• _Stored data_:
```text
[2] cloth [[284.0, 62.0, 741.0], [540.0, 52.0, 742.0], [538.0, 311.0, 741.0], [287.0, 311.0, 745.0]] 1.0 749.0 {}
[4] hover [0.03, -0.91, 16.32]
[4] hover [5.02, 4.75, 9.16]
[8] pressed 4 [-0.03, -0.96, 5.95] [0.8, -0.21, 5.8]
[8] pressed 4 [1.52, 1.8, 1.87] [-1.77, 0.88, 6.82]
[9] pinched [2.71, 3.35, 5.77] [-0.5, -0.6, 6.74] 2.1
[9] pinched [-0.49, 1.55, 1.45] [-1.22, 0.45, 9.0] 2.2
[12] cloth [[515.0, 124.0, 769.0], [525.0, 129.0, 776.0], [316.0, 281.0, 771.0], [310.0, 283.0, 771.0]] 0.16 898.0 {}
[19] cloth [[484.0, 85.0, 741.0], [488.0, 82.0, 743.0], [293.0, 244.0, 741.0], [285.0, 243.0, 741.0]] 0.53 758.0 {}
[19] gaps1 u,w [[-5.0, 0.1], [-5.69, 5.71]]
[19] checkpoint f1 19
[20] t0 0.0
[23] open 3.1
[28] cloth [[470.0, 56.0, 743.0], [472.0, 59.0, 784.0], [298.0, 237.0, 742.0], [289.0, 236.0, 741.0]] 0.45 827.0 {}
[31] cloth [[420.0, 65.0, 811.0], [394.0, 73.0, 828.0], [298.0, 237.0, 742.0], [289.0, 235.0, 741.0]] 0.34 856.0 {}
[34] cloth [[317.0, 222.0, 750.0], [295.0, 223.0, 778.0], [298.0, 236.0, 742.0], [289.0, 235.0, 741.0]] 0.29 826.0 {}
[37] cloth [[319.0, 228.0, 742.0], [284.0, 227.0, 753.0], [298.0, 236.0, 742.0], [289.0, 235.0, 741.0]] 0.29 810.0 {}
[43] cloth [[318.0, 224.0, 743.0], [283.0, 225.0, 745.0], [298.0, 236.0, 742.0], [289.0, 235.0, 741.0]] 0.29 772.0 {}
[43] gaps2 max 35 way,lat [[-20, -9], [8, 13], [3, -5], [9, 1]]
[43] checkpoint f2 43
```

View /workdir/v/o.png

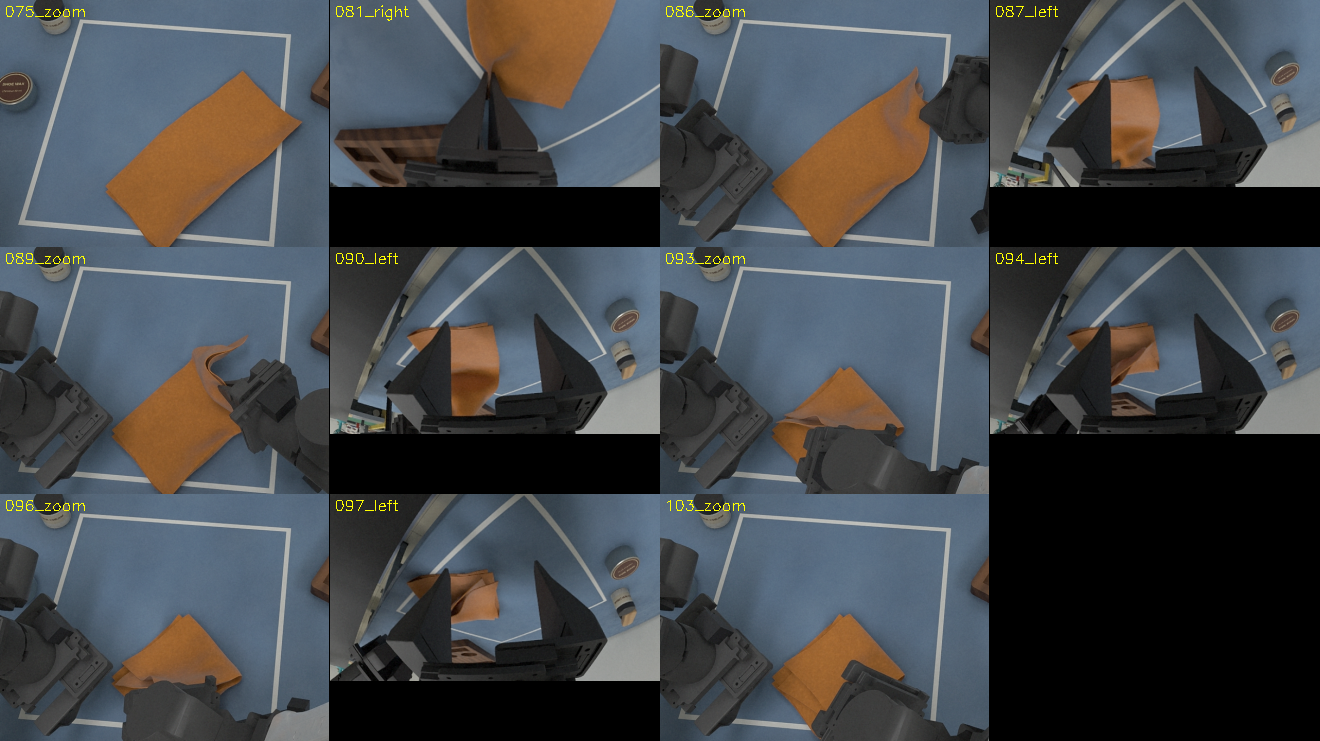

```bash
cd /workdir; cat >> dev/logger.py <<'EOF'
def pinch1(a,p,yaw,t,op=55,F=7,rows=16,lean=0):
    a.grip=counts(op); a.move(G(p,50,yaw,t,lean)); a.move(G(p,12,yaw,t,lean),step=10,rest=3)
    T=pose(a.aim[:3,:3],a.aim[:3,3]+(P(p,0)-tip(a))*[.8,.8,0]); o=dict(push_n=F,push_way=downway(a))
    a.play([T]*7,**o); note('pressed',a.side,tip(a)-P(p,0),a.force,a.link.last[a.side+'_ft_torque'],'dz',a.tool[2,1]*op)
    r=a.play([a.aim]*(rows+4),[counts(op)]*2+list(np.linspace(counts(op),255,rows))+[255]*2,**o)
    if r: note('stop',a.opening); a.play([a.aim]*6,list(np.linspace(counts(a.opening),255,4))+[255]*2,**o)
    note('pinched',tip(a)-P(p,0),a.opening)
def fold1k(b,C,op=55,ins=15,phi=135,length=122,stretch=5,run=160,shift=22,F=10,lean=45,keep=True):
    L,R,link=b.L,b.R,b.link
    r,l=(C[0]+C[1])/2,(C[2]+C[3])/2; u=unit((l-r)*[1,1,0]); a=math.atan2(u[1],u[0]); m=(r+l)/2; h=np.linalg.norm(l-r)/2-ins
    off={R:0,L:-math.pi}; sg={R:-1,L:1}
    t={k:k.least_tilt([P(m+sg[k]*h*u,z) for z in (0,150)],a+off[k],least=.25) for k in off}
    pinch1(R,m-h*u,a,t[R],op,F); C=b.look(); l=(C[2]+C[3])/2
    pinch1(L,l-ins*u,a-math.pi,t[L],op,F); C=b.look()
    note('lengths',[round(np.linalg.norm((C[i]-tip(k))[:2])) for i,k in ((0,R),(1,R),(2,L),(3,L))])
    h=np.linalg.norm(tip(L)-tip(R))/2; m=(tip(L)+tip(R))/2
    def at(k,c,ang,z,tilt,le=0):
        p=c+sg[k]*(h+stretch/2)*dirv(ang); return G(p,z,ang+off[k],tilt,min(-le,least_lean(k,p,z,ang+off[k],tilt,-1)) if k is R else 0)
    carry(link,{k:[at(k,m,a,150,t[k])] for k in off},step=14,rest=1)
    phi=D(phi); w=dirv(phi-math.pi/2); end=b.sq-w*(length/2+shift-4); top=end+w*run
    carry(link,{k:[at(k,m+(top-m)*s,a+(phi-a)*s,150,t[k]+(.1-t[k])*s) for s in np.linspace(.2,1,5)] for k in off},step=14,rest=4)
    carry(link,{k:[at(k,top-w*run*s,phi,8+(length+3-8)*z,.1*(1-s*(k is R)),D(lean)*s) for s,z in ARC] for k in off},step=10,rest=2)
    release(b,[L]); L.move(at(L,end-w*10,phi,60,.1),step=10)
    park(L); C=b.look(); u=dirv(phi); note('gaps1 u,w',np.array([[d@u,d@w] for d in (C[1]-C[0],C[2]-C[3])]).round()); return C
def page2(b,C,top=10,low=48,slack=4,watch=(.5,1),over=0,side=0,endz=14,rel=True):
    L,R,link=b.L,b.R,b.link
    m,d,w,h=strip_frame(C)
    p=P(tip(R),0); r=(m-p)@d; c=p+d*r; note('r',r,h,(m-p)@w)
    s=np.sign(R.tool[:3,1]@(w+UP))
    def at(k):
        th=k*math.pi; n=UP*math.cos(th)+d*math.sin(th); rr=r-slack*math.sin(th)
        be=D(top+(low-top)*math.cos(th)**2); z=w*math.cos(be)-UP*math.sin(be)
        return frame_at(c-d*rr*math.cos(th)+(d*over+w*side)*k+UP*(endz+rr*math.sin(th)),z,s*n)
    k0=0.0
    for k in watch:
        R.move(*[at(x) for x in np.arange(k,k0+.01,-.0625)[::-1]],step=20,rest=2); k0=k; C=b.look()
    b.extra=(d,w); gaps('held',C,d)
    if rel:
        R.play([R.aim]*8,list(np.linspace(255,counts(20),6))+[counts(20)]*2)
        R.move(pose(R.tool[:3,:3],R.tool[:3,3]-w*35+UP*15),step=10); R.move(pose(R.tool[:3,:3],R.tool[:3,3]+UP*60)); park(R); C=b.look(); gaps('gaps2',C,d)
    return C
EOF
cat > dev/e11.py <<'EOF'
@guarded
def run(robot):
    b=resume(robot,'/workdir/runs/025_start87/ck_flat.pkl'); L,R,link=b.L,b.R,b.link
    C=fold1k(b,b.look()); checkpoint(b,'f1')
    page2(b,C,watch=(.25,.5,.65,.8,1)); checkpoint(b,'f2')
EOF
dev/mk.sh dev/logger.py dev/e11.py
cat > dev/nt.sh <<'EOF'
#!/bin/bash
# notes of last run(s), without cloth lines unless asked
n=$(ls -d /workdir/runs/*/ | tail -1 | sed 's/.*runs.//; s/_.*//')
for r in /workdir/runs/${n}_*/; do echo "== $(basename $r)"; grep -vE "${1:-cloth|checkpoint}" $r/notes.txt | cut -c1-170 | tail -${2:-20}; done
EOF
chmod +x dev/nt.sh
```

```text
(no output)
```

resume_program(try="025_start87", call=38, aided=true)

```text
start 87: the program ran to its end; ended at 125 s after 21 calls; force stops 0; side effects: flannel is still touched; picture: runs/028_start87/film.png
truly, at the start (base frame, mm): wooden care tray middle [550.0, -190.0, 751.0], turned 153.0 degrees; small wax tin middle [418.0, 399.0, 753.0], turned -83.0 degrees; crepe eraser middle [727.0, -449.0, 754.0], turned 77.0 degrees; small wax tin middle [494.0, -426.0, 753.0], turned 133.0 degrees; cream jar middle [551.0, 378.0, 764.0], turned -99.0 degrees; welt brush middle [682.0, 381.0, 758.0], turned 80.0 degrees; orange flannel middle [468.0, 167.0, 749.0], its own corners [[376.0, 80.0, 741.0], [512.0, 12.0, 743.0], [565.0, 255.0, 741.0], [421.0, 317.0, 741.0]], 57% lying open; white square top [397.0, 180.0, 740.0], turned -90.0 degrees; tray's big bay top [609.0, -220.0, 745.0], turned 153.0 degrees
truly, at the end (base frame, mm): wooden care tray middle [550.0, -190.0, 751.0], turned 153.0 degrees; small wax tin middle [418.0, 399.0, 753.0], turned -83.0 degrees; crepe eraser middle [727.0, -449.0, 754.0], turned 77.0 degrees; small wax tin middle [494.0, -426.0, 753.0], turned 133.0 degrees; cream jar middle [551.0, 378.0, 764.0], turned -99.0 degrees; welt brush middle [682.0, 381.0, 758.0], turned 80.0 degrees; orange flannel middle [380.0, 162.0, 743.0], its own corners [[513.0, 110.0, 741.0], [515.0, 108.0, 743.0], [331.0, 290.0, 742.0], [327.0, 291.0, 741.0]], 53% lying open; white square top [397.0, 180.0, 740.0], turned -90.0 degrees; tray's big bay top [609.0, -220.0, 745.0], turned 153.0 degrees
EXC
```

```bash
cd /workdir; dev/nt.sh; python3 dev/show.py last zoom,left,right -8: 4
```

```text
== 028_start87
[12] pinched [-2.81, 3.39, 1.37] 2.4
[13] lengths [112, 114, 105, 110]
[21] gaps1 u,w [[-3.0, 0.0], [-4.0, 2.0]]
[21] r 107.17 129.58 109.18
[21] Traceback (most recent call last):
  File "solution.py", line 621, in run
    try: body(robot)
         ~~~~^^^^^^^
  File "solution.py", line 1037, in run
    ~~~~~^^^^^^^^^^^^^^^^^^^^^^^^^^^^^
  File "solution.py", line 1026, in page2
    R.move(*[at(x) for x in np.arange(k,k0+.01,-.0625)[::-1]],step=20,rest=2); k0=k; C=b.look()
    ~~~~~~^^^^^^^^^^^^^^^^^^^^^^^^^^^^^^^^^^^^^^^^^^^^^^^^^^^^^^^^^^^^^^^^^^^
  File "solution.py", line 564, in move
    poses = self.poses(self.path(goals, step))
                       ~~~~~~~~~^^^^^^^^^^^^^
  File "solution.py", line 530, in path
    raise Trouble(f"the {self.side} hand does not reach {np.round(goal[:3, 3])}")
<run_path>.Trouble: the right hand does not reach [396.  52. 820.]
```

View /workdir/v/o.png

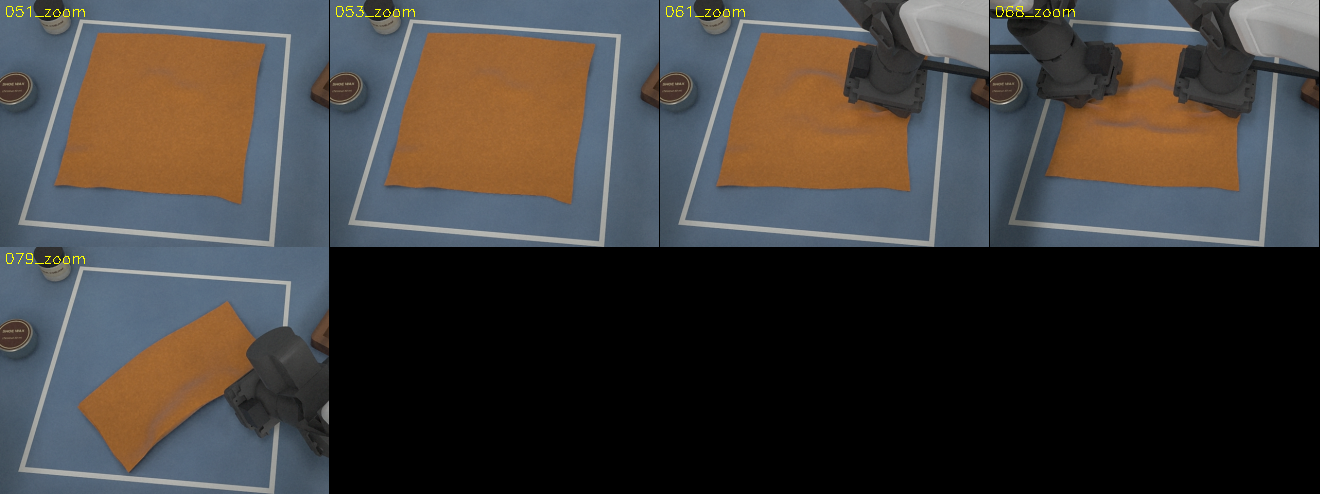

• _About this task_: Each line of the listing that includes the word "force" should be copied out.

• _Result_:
    a.play([T]*7,**o); note('pressed',a.side,tip(a)-P(p,0),a.force,a.link.last[a.side+'_ft_torque'],'dz',a.tool[2,1]*op)
start 87: the program ran to its end; ended at 125 s after 21 calls; force stops 0; side effects: flannel is still touched; picture: runs/028_start87/film.png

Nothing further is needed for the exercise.